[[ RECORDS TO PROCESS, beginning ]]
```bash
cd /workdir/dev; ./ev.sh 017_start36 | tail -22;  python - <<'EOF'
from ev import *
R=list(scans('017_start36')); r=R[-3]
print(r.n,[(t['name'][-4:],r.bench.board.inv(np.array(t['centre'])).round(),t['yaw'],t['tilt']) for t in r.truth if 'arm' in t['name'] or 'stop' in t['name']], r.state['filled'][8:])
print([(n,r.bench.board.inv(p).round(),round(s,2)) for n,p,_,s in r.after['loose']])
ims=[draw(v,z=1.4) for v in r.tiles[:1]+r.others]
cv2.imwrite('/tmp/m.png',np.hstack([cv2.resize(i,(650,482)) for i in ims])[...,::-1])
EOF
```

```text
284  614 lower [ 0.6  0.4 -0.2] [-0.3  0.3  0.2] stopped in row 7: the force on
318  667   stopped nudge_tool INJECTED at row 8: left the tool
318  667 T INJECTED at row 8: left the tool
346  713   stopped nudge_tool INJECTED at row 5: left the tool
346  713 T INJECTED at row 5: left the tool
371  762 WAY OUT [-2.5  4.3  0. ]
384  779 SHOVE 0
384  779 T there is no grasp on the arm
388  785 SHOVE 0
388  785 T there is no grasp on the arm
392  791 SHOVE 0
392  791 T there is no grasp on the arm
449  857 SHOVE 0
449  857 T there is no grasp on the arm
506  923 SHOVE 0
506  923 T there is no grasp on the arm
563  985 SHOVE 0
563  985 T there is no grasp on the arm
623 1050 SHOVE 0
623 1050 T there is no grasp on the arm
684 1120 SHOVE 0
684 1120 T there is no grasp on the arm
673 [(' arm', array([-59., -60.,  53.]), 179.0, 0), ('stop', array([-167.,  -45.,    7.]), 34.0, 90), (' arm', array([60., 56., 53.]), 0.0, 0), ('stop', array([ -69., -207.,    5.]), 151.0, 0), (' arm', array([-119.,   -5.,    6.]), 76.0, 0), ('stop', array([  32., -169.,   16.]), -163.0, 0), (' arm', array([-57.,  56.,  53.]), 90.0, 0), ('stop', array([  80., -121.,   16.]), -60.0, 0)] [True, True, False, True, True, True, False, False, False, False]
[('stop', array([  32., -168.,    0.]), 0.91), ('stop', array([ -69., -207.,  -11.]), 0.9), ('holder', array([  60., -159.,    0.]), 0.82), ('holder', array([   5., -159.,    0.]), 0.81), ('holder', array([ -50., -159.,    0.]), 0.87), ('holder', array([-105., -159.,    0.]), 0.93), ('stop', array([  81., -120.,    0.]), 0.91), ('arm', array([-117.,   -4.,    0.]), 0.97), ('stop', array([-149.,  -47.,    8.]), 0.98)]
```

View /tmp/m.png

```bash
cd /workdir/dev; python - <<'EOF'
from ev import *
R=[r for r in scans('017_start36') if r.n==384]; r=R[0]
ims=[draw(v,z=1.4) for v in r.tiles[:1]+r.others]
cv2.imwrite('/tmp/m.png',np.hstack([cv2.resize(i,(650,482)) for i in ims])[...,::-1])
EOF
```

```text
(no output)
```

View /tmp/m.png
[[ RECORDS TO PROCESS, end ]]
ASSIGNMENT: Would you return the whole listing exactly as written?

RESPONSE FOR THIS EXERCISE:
```bash
cd /workdir/dev; ./ev.sh 017_start36 | tail -22;  python - <<'EOF'
from ev import *
R=list(scans('017_start36')); r=R[-3]
print(r.n,[(t['name'][-4:],r.bench.board.inv(np.array(t['centre'])).round(),t['yaw'],t['tilt']) for t in r.truth if 'arm' in t['name'] or 'stop' in t['name']], r.state['filled'][8:])
print([(n,r.bench.board.inv(p).round(),round(s,2)) for n,p,_,s in r.after['loose']])
ims=[draw(v,z=1.4) for v in r.tiles[:1]+r.others]
cv2.imwrite('/tmp/m.png',np.hstack([cv2.resize(i,(650,482)) for i in ims])[...,::-1])
EOF
```

```text
284  614 lower [ 0.6  0.4 -0.2] [-0.3  0.3  0.2] stopped in row 7: the force on
318  667   stopped nudge_tool INJECTED at row 8: left the tool
318  667 T INJECTED at row 8: left the tool
346  713   stopped nudge_tool INJECTED at row 5: left the tool
346  713 T INJECTED at row 5: left the tool
371  762 WAY OUT [-2.5  4.3  0. ]
384  779 SHOVE 0
384  779 T there is no grasp on the arm
388  785 SHOVE 0
388  785 T there is no grasp on the arm
392  791 SHOVE 0
392  791 T there is no grasp on the arm
449  857 SHOVE 0
449  857 T there is no grasp on the arm
506  923 SHOVE 0
506  923 T there is no grasp on the arm
563  985 SHOVE 0
563  985 T there is no grasp on the arm
623 1050 SHOVE 0
623 1050 T there is no grasp on the arm
684 1120 SHOVE 0
684 1120 T there is no grasp on the arm
673 [(' arm', array([-59., -60.,  53.]), 179.0, 0), ('stop', array([-167.,  -45.,    7.]), 34.0, 90), (' arm', array([60., 56., 53.]), 0.0, 0), ('stop', array([ -69., -207.,    5.]), 151.0, 0), (' arm', array([-119.,   -5.,    6.]), 76.0, 0), ('stop', array([  32., -169.,   16.]), -163.0, 0), (' arm', array([-57.,  56.,  53.]), 90.0, 0), ('stop', array([  80., -121.,   16.]), -60.0, 0)] [True, True, False, True, True, True, False, False, False, False]
[('stop', array([  32., -168.,    0.]), 0.91), ('stop', array([ -69., -207.,  -11.]), 0.9), ('holder', array([  60., -159.,    0.]), 0.82), ('holder', array([   5., -159.,    0.]), 0.81), ('holder', array([ -50., -159.,    0.]), 0.87), ('holder', array([-105., -159.,    0.]), 0.93), ('stop', array([  81., -120.,    0.]), 0.91), ('arm', array([-117.,   -4.,    0.]), 0.97), ('stop', array([-149.,  -47.,    8.]), 0.98)]
```

View /tmp/m.png

```bash
cd /workdir/dev; python - <<'EOF'
from ev import *
R=[r for r in scans('017_start36') if r.n==384]; r=R[0]
ims=[draw(v,z=1.4) for v in r.tiles[:1]+r.others]
cv2.imwrite('/tmp/m.png',np.hstack([cv2.resize(i,(650,482)) for i in ims])[...,::-1])
EOF
```

```text
(no output)
```

View /tmp/m.png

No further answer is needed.